Dragging Down The Market: Why The Qualifying Offer Should Be Eliminated
The following is a guest contribution from Noah Goodman. Goodman is an associate at Ballard Spahr and he drafts memoranda on federal court decisions and federal agency rulings. He previously oversaw a political campaign for a former Philadelphia City Councilman and was a presenter at the 28th Cooperstown Symposium on Baseball and American Culture at the Baseball Hall of Fame in Cooperstown, New York. For more information on Noah please click here.
The “qualifying offer” restricts players’ employment opportunities while also hampering teams. Under the current collective bargaining agreement, teams have the right to extent a qualifying offer to a pending free agent at an established price within five days of the conclusion of the World Series.

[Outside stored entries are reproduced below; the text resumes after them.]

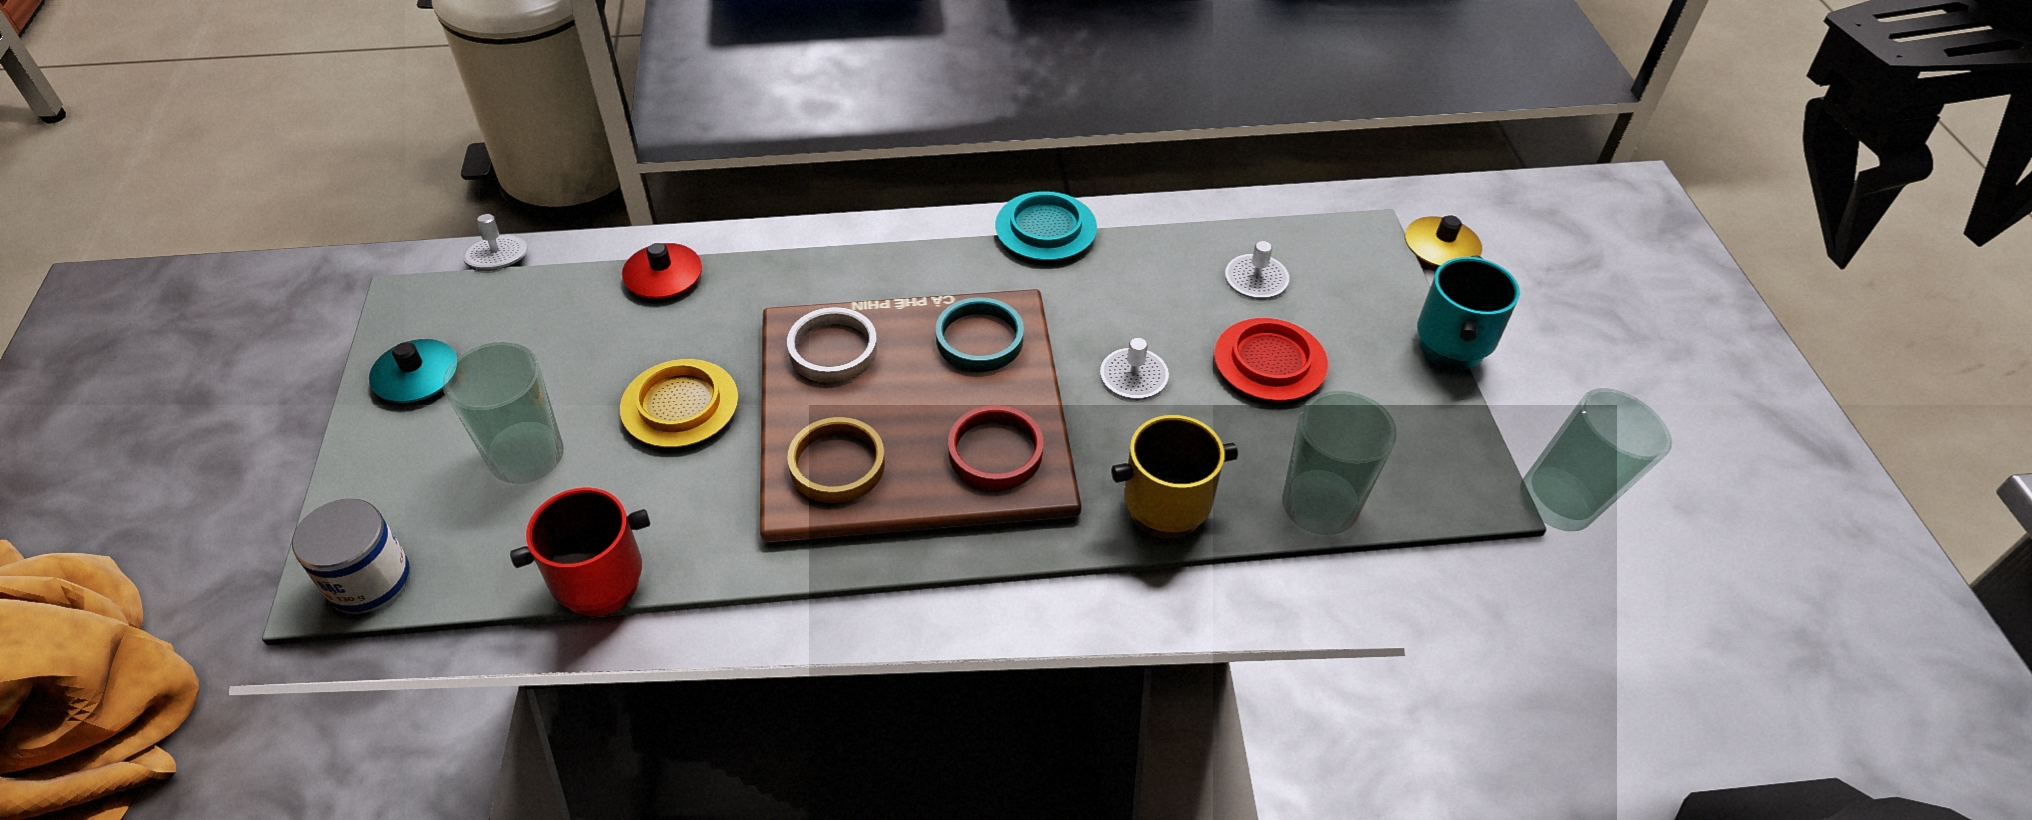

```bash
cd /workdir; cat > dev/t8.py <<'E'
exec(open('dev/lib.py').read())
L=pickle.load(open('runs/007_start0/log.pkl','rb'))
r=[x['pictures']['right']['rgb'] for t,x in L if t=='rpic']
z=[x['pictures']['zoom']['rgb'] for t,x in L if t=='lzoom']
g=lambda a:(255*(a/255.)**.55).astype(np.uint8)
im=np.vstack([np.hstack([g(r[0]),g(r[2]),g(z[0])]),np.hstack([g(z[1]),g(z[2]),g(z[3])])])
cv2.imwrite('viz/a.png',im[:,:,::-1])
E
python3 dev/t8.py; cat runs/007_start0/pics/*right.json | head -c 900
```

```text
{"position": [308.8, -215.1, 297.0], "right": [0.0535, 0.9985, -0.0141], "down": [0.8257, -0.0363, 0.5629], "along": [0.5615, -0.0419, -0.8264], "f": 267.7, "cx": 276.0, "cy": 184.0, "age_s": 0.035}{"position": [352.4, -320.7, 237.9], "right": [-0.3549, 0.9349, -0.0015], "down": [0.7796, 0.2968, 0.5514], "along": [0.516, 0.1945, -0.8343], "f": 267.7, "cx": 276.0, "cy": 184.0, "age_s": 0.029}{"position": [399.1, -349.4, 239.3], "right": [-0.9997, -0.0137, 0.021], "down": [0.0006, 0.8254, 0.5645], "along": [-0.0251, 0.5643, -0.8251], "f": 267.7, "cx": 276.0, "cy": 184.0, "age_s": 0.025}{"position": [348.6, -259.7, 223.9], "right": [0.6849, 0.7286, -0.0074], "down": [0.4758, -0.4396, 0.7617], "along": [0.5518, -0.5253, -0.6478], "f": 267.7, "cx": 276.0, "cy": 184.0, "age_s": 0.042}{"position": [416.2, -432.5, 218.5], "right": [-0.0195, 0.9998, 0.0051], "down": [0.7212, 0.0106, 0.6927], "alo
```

If the player accepts the qualifying over, he remains bound to his team on a one-year contract at an established rate, which is determined by averaging the top 125 player salaries from the previous year. However, by accepting his teams qualifying offer, the player foregoes guaranteed money that he would inevitable receive on the open market and delays unrestricted free agency.
If the player rejects his teams qualifying offer, he becomes an unrestricted free agent. However, the team that signs him “shall forfeit its highest available selection” in MLB’s amateur draft. Historically, players have overwhelming rejected qualifying offers even if the forfeiture of a draft pick decreases their value.
Under the qualifying offer system, teams face a conundrum: should they invest their resources by refraining from signing free agents and build their team through the draft, or should they spend money on the open market? This conundrum highlights the negative effects that the qualifying offer has on both players and teams.
Recent trends in free agency demonstrate that fewer teams will bid for a player’s service if he rejects a qualifying offer because they are unwilling to surrender a draft pick for a player they otherwise might have interest in. This is particularly true in a sport where age matters and free agents reach the open market too late in their careers. Teams are effectively choosing long-term stability of building through the draft instead of improving immediately by signing free agents. For the players, the choice of either signing a one-year contract or requiring a team to forfeit a draft pick has resulted in their value waning.
In the MLB’s next collective bargaining agreement, both the MLBPA and the owners would benefit from eliminate the qualifying offer. For teams, they would not be faced with the difficult choice of investing in free agency or building through the draft. For players, their value would increase because teams would not have to sacrifice a high-draft pick and they would not delay unrestricted free agency.